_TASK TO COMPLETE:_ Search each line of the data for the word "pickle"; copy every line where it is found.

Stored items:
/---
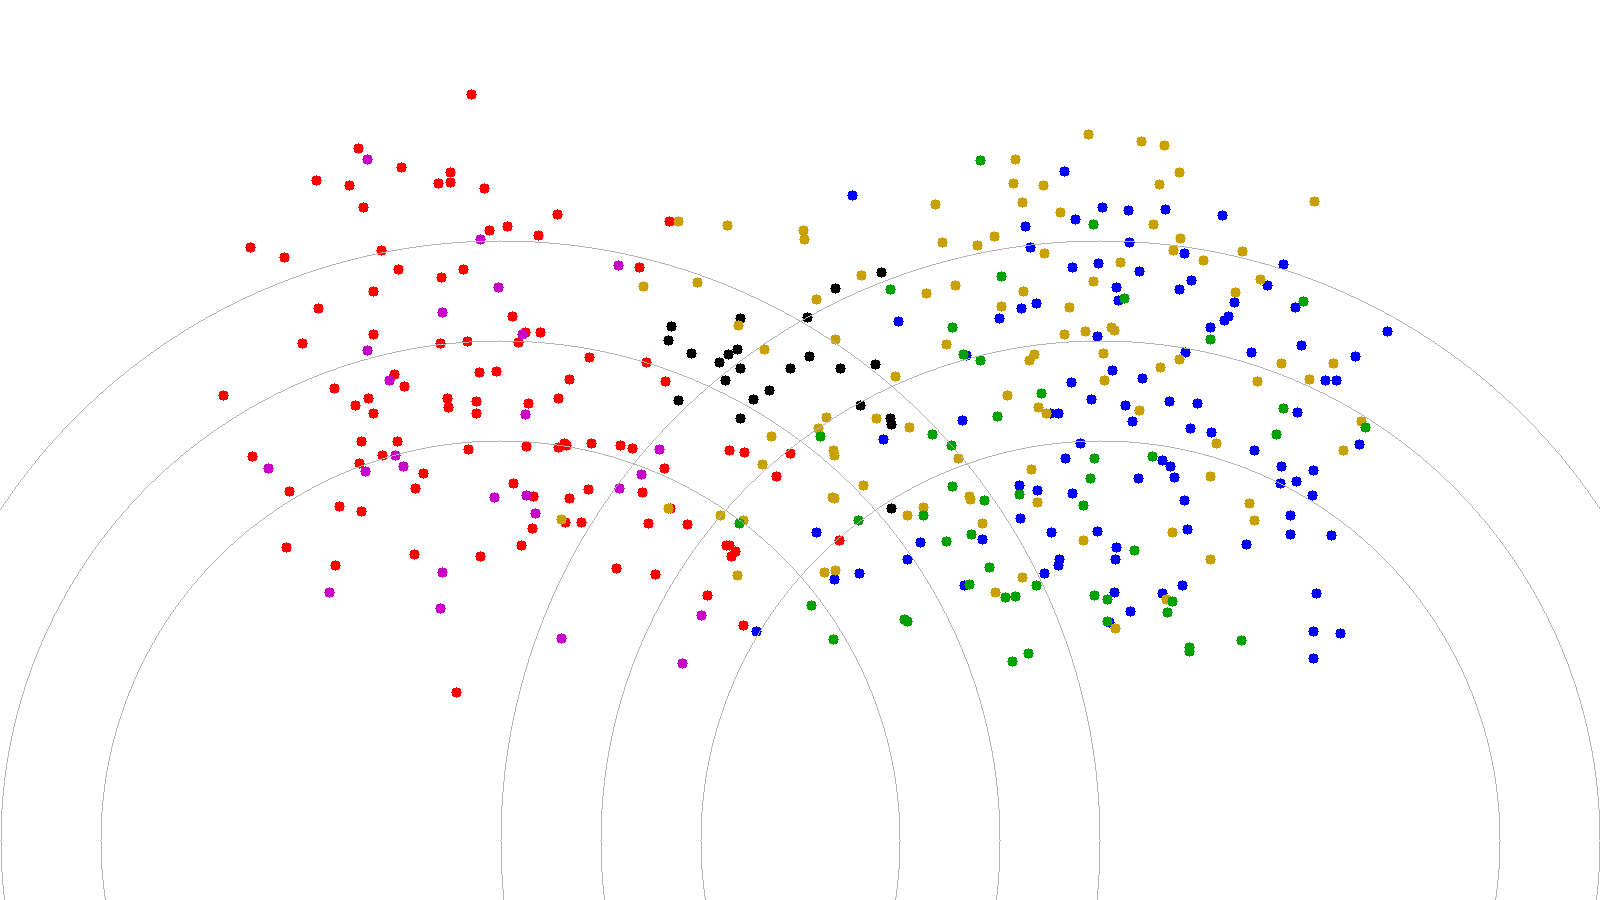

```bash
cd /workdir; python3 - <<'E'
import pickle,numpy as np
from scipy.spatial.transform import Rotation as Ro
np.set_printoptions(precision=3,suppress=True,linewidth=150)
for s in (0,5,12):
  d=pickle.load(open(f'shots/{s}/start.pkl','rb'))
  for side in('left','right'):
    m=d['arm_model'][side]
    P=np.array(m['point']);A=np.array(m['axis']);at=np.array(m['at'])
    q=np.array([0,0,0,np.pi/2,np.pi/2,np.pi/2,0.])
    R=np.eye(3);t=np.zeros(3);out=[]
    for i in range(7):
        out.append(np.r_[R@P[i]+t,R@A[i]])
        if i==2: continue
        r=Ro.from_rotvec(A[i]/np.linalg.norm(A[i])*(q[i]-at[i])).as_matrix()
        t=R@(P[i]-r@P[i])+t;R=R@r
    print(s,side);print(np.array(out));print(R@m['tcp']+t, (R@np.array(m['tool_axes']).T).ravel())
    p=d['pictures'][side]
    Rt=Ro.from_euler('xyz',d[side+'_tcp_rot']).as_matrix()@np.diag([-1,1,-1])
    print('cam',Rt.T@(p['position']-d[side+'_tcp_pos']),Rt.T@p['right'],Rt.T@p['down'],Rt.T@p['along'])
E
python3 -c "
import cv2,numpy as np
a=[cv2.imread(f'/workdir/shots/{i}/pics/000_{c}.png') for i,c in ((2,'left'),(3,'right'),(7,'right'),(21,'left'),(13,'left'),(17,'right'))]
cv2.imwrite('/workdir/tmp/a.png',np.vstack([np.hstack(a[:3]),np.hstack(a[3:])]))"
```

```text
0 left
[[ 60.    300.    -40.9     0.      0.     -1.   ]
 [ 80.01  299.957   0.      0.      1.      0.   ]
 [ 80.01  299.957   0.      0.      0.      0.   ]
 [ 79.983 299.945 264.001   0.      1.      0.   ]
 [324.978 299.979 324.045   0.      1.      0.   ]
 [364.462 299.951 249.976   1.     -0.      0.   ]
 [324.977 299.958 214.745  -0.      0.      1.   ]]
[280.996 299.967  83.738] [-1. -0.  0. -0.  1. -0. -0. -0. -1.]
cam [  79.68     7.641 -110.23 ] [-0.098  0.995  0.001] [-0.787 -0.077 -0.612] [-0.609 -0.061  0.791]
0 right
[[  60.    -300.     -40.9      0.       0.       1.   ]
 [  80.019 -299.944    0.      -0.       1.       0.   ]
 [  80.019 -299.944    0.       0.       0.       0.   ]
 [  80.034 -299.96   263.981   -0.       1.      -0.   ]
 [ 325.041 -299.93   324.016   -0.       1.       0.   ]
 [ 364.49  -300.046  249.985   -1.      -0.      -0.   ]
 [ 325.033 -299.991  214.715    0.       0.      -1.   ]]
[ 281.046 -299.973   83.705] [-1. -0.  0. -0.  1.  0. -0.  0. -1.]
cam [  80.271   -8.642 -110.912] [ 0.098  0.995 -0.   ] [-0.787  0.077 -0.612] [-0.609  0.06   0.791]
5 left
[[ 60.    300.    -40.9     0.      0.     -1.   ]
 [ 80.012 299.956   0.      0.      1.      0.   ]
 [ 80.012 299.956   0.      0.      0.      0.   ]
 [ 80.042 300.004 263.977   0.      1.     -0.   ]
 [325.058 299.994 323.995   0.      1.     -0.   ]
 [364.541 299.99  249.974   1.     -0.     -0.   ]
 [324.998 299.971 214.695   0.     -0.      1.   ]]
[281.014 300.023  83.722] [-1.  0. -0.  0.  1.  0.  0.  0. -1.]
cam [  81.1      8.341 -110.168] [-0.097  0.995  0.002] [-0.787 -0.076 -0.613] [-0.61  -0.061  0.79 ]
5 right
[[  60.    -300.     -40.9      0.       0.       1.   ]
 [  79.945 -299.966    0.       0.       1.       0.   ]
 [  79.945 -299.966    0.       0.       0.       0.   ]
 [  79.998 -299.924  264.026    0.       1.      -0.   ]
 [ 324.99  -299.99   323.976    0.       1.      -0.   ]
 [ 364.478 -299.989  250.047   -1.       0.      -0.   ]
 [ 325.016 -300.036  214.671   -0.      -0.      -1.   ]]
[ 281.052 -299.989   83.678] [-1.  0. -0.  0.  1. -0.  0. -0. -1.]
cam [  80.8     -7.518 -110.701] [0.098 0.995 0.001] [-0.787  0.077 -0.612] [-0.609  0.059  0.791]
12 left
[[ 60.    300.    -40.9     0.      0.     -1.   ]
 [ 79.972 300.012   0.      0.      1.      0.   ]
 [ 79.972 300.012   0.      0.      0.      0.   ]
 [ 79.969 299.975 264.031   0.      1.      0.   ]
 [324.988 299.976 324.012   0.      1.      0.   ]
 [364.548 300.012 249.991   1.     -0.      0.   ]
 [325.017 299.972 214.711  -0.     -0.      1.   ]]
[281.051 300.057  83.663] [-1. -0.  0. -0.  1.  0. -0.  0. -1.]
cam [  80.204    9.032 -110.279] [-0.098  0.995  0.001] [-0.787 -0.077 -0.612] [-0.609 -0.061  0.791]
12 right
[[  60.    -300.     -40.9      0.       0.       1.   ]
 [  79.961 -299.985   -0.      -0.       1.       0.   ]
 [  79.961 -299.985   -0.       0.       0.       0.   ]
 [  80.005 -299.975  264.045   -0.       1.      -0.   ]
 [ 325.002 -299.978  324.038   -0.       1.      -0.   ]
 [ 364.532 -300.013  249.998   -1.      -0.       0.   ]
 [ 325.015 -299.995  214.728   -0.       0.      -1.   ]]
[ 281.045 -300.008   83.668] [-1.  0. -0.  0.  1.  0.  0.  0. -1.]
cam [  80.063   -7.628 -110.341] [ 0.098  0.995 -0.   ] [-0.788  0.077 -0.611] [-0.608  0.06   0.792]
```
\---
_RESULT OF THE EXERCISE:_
import pickle,numpy as np
  d=pickle.load(open(f'shots/{s}/start.pkl','rb'))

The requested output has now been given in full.